In the discussion Rak talked about heavy and light information rather than real and virtual.

Student Lightning Talks

Lucinda Johnston: the Mythstory of Bamfield

Johnston is interested in sound stories and played one for us about the four spirits.

Colonizing Pepe: Internet Memes as (Cyber)plances

Jeremie Pelletier-Gagnon and Axel Perez Trujillo Diniz presented on the Pepe the frog meme on 4-chan. Around 2015 the meme got associated with Alt-right and nazi imagery and eventually Trump. Later the meme was used by Clinton campaign and others to show association between Trump and alt-right.

Now Matt Fury and the anti-defamation league is trying to save pepe. The idea is that positive images should be shared. The hashtag is becoming a space of negotiation around a meme.

Then they stepped back. Daniel Dennett in Breaking the Spell talks about memes as parasites that latch onto something else. To understand memes one needs to understand the circuit of power and agency. They use space as a metaphor for understanding memes. Think of pepe as a space for colonization and anti-colonization.

Toby Grant: Troubleshoot your Tech

Grant walked us through a series of steps to fixing technology. Check basics ... restart ... and then explain carefully.

Zoe Cain: Letsplay Comments

Zoe talked about looking at YouTube comments on Letsplay videos. She is interested in women letsplayers and how they get comments. She scraped a lot of comments on women letsplayers and looked for changes around gamergate. She didn't find a lot of derogatory comments. She also found chunks of comments deleted because there was self-regulation within the communities. Spam abuse clears out a lot of the worst stuff.

Kaitlin: Authenticity in the Online World

Kaitlin is interested in authenticity in archiving. How important is authenticity in virtual world to users? What are the markers of authenticity? She gave some examples including the Walt Whitman archive. She talked about high-rez images being made available. Such technology puts pressure on others by creating expectations. She will look at how authenticity creates expectations.

Rachel Osolen: Objects of the Dead and Online Memorials

Osolen is looking at the objects of the dead and how they are represented online. The internet lets us continue a relationship with the dead in a way that wasn't available before. She talked about example sites like the September 11 Digital Archive and the Hart Island Project.
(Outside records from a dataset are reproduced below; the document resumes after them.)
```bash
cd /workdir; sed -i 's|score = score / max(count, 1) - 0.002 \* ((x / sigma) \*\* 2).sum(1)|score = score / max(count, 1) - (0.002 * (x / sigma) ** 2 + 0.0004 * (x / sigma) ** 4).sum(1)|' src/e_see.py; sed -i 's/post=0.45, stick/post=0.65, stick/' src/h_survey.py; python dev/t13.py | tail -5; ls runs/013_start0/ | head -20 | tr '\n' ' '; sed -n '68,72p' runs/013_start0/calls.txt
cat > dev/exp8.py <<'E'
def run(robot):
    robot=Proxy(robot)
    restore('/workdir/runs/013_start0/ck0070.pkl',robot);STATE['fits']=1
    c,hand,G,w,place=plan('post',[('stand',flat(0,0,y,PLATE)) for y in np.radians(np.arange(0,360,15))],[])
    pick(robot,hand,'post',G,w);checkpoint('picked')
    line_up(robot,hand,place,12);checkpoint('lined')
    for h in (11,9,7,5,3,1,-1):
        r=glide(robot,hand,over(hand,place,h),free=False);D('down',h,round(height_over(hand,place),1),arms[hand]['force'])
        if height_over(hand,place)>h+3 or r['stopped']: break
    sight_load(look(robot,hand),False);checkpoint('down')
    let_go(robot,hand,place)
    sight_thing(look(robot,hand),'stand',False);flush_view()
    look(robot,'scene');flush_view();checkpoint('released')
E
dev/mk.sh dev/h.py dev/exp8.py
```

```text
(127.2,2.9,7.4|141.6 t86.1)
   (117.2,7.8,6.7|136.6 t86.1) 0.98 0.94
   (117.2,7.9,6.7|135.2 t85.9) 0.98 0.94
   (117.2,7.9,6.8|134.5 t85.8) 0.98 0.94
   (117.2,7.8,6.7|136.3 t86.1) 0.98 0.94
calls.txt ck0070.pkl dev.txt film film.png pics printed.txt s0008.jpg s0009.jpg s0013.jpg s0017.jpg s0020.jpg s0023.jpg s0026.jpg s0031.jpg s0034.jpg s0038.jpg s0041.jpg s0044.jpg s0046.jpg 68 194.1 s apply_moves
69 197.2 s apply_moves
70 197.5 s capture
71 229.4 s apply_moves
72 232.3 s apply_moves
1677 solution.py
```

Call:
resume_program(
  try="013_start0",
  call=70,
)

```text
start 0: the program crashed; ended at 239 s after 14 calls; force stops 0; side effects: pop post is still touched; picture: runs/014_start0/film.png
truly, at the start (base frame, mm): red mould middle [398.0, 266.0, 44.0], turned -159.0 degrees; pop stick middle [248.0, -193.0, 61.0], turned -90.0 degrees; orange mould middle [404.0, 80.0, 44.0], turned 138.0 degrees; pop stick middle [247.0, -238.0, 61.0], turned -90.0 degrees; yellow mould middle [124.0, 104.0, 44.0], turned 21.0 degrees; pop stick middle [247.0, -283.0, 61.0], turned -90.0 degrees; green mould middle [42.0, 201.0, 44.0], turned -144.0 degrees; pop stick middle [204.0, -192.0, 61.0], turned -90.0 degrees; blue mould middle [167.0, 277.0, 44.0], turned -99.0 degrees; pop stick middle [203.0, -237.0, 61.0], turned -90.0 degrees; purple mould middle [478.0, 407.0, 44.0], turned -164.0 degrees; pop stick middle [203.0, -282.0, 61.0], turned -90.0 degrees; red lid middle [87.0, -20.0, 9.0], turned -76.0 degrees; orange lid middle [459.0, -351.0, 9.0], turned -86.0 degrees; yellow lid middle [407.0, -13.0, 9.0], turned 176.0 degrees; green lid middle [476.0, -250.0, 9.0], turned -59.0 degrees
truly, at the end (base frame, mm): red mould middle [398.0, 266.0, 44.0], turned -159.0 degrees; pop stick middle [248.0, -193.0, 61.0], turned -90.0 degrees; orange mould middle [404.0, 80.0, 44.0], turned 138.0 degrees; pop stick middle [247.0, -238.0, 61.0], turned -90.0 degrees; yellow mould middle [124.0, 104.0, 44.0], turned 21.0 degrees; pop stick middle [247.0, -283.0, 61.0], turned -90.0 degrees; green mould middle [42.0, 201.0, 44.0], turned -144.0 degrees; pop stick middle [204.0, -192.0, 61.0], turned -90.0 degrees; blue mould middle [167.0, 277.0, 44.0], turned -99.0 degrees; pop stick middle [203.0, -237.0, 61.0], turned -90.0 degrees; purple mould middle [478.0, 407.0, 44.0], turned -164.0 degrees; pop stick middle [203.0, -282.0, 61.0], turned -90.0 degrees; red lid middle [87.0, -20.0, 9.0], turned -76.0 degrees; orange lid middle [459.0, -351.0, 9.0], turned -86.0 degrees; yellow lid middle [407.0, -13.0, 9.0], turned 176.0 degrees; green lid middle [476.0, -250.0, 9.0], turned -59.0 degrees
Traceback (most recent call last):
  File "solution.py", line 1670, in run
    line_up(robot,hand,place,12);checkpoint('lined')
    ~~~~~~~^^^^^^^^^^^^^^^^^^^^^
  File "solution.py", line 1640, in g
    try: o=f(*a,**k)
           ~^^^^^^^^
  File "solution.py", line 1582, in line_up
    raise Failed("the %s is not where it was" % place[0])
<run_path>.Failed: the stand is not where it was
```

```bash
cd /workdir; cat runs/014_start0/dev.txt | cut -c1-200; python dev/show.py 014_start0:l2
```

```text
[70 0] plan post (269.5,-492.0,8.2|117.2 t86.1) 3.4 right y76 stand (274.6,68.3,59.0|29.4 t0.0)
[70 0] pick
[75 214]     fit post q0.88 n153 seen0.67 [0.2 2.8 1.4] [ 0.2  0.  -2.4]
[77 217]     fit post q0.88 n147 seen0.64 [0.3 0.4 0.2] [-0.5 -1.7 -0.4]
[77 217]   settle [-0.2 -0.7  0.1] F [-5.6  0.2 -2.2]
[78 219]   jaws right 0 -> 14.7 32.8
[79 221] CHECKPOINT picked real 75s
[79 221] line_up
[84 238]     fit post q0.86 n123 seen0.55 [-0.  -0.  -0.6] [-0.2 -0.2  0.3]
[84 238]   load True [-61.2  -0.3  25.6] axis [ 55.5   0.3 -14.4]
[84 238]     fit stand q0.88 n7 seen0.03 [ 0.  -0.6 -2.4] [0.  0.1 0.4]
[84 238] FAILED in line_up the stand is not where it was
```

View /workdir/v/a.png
She talked about how she is drawing on discussions of mourning to see if the tasks of mourning carry over to online memorials. In mourning a relationship with the deceased can change. Objects of mourning can help.

Richard: SLIS Crowdfunding Campaign

Richard talked about raising funds for the SLIS student association. They wanted to use Useed, the University platform, but they had to drop that. They shifted to another platform, but learned about the need to organize and identify roles. They did a lot of marketing.

Some of the things they looked at when choosing platform included:

  • Usability of interface of platform
  • Fees for the platform
  • How would they get access to the funds

They settled on YouCaring. The team was going to use their networks and social media.